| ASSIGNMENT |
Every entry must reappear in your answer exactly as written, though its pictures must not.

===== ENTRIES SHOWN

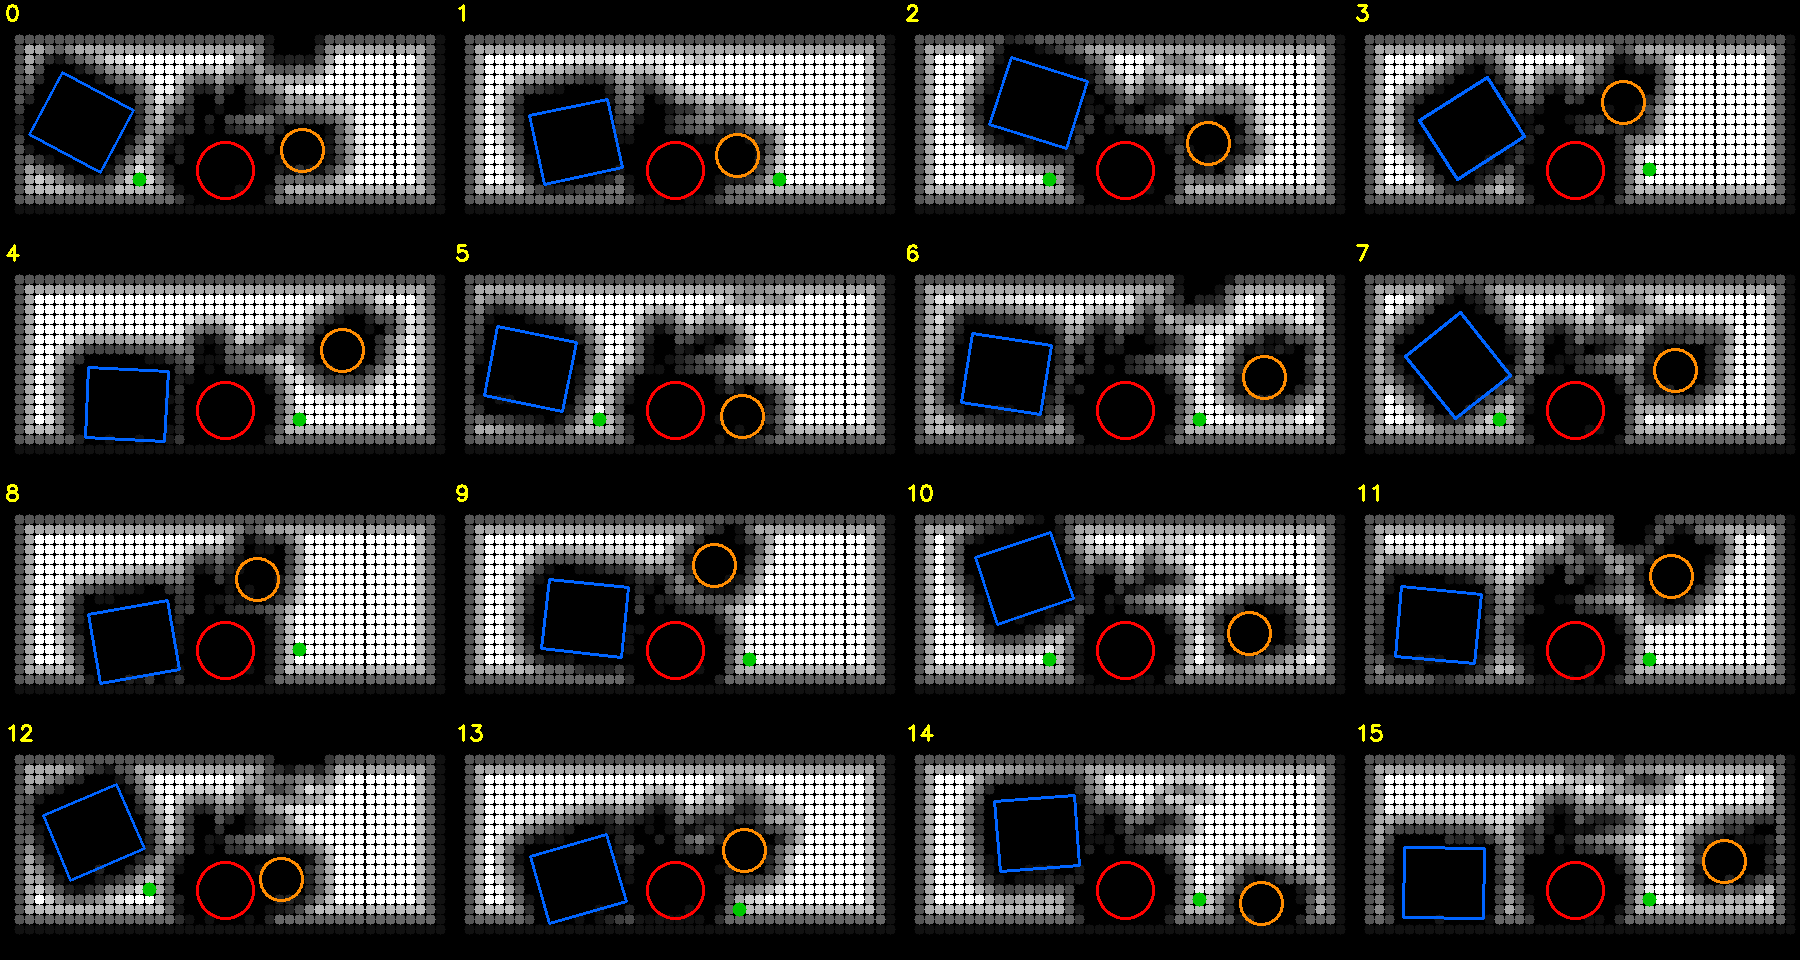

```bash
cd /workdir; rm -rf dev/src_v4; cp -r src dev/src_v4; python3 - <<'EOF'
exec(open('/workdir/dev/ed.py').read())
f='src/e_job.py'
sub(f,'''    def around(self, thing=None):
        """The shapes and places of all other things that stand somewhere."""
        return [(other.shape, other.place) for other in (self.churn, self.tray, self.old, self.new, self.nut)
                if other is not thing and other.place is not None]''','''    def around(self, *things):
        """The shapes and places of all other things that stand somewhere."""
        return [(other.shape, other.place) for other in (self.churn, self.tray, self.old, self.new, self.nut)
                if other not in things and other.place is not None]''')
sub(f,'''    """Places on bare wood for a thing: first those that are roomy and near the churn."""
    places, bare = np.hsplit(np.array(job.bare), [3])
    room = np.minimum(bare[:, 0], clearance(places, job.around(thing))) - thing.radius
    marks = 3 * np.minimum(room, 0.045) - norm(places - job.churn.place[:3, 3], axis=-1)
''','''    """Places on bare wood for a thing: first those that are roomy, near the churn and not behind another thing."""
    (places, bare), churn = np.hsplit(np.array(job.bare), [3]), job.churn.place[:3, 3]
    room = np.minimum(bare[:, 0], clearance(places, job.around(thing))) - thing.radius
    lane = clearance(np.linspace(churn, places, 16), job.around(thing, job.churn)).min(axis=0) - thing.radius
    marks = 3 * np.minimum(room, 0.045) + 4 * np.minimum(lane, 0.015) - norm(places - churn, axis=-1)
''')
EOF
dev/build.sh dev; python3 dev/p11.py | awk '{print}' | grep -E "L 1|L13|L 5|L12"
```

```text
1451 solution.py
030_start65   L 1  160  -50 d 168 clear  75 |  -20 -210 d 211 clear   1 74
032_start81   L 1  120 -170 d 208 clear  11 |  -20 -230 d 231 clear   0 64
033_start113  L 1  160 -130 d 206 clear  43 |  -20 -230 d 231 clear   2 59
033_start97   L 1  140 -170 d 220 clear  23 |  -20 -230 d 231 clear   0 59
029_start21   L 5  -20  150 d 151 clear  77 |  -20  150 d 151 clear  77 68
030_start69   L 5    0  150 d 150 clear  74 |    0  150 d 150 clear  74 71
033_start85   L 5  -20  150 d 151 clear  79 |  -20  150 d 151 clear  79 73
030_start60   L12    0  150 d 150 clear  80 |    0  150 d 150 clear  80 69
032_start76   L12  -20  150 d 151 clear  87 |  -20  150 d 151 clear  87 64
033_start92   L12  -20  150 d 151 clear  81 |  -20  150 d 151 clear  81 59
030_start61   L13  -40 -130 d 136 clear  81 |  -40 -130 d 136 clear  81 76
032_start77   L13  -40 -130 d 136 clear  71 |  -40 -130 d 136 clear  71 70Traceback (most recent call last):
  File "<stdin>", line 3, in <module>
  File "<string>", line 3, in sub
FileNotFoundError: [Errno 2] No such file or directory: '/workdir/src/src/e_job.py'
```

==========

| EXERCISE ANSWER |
```bash
cd /workdir; rm -rf dev/src_v4; cp -r src dev/src_v4; python3 - <<'EOF'
exec(open('/workdir/dev/ed.py').read())
f='src/e_job.py'
sub(f,'''    def around(self, thing=None):
        """The shapes and places of all other things that stand somewhere."""
        return [(other.shape, other.place) for other in (self.churn, self.tray, self.old, self.new, self.nut)
                if other is not thing and other.place is not None]''','''    def around(self, *things):
        """The shapes and places of all other things that stand somewhere."""
        return [(other.shape, other.place) for other in (self.churn, self.tray, self.old, self.new, self.nut)
                if other not in things and other.place is not None]''')
sub(f,'''    """Places on bare wood for a thing: first those that are roomy and near the churn."""
    places, bare = np.hsplit(np.array(job.bare), [3])
    room = np.minimum(bare[:, 0], clearance(places, job.around(thing))) - thing.radius
    marks = 3 * np.minimum(room, 0.045) - norm(places - job.churn.place[:3, 3], axis=-1)
''','''    """Places on bare wood for a thing: first those that are roomy, near the churn and not behind another thing."""
    (places, bare), churn = np.hsplit(np.array(job.bare), [3]), job.churn.place[:3, 3]
    room = np.minimum(bare[:, 0], clearance(places, job.around(thing))) - thing.radius
    lane = clearance(np.linspace(churn, places, 16), job.around(thing, job.churn)).min(axis=0) - thing.radius
    marks = 3 * np.minimum(room, 0.045) + 4 * np.minimum(lane, 0.015) - norm(places - churn, axis=-1)
''')
EOF
dev/build.sh dev; python3 dev/p11.py | awk '{print}' | grep -E "L 1|L13|L 5|L12"
```

```text
1451 solution.py
030_start65   L 1  160  -50 d 168 clear  75 |  -20 -210 d 211 clear   1 74
032_start81   L 1  120 -170 d 208 clear  11 |  -20 -230 d 231 clear   0 64
033_start113  L 1  160 -130 d 206 clear  43 |  -20 -230 d 231 clear   2 59
033_start97   L 1  140 -170 d 220 clear  23 |  -20 -230 d 231 clear   0 59
029_start21   L 5  -20  150 d 151 clear  77 |  -20  150 d 151 clear  77 68
030_start69   L 5    0  150 d 150 clear  74 |    0  150 d 150 clear  74 71
033_start85   L 5  -20  150 d 151 clear  79 |  -20  150 d 151 clear  79 73
030_start60   L12    0  150 d 150 clear  80 |    0  150 d 150 clear  80 69
032_start76   L12  -20  150 d 151 clear  87 |  -20  150 d 151 clear  87 64
033_start92   L12  -20  150 d 151 clear  81 |  -20  150 d 151 clear  81 59
030_start61   L13  -40 -130 d 136 clear  81 |  -40 -130 d 136 clear  81 76
032_start77   L13  -40 -130 d 136 clear  71 |  -40 -130 d 136 clear  71 70Traceback (most recent call last):
  File "<stdin>", line 3, in <module>
  File "<string>", line 3, in sub
FileNotFoundError: [Errno 2] No such file or directory: '/workdir/src/src/e_job.py'
```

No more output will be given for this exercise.